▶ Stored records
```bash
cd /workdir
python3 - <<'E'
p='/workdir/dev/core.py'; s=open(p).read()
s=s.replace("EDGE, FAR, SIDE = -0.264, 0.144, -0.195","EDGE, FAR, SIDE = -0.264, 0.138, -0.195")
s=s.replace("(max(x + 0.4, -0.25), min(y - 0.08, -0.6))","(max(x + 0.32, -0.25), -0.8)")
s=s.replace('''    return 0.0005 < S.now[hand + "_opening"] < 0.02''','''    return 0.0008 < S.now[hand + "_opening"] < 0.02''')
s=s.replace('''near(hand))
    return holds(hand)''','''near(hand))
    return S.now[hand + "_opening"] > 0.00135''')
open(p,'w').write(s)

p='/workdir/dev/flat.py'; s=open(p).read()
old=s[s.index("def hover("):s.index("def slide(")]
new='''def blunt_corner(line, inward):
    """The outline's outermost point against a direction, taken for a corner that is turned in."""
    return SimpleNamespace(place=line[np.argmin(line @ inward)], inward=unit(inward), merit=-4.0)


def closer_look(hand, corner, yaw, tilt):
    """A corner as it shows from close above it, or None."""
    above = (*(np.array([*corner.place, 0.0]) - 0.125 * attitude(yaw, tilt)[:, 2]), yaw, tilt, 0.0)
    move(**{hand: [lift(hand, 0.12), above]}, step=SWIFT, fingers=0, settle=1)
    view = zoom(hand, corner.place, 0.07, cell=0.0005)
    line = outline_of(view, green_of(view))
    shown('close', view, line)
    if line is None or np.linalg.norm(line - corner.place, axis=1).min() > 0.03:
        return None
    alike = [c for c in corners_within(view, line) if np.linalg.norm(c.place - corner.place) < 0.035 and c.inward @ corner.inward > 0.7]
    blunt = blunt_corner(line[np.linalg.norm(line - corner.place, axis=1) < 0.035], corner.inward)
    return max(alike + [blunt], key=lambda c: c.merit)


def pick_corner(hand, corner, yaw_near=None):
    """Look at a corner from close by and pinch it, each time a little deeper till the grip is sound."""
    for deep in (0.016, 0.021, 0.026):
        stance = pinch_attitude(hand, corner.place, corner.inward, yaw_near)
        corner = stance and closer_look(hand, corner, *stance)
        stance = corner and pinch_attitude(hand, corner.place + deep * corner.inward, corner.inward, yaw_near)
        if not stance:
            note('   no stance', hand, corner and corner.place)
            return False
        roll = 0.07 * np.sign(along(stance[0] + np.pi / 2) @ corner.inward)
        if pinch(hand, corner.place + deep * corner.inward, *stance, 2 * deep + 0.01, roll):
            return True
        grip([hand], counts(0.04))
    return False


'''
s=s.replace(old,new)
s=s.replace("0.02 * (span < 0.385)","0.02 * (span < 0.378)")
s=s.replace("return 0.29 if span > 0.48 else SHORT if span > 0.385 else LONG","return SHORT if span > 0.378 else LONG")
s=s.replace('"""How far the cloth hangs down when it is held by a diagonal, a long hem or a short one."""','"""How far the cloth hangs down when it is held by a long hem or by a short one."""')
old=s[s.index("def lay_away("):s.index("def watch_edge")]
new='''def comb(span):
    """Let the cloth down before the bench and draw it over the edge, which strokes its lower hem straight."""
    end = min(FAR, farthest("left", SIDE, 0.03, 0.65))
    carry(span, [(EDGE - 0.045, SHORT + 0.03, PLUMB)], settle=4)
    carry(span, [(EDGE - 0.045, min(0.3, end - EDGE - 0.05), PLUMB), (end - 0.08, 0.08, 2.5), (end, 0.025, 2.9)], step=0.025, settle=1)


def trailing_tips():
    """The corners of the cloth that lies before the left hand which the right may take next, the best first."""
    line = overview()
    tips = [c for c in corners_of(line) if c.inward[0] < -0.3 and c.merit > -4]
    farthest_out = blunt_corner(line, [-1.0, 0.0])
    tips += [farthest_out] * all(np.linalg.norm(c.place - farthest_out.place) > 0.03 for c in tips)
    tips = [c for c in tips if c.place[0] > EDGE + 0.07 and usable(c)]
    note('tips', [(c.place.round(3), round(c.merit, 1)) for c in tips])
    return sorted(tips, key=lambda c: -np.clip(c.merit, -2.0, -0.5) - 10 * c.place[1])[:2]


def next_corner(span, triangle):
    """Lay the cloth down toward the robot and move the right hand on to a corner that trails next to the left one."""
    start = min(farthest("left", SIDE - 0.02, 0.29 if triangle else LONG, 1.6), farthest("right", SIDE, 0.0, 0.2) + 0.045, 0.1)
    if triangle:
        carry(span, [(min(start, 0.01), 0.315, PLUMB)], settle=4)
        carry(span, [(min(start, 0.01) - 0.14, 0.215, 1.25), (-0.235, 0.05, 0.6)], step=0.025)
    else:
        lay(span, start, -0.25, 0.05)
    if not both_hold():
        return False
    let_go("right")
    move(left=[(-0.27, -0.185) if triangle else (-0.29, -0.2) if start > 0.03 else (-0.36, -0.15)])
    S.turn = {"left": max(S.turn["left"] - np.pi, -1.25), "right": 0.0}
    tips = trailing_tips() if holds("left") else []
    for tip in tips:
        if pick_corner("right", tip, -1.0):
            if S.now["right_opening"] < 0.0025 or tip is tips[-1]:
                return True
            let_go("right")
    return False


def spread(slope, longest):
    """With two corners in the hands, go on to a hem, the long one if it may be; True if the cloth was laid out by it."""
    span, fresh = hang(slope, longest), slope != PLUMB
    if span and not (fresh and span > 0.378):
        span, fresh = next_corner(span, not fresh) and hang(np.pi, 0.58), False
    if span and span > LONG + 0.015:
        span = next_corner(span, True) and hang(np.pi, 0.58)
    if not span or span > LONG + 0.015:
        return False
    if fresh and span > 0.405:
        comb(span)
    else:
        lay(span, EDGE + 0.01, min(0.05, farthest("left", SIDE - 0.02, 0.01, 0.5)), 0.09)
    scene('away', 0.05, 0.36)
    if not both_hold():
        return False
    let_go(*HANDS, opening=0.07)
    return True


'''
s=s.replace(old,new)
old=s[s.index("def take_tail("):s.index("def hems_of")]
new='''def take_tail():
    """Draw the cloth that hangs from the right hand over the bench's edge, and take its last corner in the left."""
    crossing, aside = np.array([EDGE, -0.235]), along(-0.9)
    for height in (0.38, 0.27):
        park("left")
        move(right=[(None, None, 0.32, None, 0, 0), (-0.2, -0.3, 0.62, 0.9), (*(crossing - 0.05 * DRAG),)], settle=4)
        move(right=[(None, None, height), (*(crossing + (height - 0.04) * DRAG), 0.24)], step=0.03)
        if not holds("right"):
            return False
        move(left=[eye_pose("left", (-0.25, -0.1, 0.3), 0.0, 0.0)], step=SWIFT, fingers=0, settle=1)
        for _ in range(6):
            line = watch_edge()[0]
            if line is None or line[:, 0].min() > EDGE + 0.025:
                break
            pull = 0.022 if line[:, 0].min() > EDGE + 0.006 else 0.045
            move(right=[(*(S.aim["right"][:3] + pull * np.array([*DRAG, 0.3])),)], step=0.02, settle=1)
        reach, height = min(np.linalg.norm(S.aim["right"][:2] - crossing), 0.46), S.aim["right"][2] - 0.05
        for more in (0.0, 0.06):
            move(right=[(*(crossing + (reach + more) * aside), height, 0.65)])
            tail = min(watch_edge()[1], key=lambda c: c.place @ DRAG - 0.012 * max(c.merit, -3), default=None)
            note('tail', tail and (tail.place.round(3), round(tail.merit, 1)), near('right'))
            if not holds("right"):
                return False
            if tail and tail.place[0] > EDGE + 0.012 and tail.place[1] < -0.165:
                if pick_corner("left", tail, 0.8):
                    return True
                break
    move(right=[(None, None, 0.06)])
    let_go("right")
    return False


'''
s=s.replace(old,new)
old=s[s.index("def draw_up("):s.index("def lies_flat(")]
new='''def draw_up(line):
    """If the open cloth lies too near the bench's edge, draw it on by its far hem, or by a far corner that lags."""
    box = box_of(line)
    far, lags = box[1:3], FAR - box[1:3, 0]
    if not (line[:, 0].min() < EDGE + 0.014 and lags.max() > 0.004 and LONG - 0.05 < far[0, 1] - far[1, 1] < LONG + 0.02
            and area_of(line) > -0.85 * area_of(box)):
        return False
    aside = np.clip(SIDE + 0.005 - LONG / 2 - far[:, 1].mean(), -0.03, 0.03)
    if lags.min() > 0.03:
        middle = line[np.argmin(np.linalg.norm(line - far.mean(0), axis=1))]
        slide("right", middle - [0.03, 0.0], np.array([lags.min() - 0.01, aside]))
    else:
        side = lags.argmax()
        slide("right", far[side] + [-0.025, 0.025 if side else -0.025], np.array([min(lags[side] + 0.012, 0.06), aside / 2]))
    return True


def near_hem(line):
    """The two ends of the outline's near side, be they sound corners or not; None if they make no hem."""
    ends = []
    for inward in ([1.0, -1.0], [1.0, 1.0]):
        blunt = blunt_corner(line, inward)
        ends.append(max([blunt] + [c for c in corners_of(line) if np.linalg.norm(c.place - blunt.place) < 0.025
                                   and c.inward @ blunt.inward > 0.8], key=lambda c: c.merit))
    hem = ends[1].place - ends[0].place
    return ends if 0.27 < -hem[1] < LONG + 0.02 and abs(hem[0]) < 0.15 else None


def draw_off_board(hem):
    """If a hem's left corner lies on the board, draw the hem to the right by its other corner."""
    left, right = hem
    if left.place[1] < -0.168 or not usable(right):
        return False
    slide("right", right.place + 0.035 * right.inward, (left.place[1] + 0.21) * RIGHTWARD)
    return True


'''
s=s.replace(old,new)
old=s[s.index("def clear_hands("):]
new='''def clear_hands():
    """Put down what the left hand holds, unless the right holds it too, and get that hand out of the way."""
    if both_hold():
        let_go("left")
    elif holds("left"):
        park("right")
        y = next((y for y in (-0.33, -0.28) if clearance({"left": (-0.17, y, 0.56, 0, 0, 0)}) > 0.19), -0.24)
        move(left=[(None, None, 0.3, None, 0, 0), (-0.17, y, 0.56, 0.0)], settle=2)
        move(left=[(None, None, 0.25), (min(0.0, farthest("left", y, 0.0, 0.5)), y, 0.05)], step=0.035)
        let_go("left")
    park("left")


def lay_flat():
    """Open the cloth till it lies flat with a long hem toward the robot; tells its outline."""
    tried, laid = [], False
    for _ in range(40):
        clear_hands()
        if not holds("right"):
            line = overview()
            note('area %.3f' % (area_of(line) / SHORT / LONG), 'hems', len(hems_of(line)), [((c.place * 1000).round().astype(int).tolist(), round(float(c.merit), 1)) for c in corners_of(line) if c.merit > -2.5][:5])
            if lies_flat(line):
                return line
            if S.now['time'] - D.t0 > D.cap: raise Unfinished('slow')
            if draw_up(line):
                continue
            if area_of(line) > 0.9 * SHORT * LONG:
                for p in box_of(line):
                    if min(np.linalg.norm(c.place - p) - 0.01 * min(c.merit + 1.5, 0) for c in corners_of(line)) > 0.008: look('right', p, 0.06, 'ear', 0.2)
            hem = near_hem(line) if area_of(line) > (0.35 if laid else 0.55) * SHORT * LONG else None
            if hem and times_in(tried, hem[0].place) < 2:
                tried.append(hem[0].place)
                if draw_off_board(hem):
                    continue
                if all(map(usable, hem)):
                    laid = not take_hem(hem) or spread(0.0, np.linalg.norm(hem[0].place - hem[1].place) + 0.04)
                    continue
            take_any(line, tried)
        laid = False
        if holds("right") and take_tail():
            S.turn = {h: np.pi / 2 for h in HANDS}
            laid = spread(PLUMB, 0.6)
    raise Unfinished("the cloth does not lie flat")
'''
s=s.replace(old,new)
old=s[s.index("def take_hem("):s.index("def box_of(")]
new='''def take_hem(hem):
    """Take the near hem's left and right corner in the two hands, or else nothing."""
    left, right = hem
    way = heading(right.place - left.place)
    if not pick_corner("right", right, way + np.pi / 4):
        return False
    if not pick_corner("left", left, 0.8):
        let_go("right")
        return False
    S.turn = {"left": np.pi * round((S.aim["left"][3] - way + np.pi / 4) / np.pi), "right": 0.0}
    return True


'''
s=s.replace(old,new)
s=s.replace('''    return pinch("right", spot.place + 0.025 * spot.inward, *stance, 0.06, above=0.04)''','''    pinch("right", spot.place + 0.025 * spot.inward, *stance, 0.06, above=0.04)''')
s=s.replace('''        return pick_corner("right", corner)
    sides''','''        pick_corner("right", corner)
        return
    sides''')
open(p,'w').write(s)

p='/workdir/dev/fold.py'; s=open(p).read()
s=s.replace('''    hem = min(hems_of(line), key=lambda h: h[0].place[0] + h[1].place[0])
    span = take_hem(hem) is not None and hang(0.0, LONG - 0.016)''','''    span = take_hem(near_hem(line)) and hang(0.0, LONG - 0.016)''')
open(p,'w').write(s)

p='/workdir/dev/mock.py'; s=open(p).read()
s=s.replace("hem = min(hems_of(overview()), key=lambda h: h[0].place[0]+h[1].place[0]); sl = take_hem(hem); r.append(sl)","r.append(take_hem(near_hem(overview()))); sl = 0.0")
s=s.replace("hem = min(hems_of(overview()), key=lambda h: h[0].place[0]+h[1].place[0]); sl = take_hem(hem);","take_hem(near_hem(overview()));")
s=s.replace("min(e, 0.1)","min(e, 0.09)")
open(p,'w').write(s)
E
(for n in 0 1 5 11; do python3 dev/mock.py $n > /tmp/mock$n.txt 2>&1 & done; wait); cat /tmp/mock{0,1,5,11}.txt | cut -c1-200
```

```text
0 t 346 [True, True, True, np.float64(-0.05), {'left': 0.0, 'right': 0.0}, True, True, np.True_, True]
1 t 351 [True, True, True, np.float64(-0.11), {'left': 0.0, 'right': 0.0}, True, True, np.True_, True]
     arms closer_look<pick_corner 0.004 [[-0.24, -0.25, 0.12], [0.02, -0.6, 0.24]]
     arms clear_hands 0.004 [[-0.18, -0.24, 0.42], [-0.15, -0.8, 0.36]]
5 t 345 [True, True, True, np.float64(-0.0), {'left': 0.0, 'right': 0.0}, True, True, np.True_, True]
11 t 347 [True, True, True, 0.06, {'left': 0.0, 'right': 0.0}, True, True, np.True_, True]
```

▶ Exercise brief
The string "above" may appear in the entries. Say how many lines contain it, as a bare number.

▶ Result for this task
4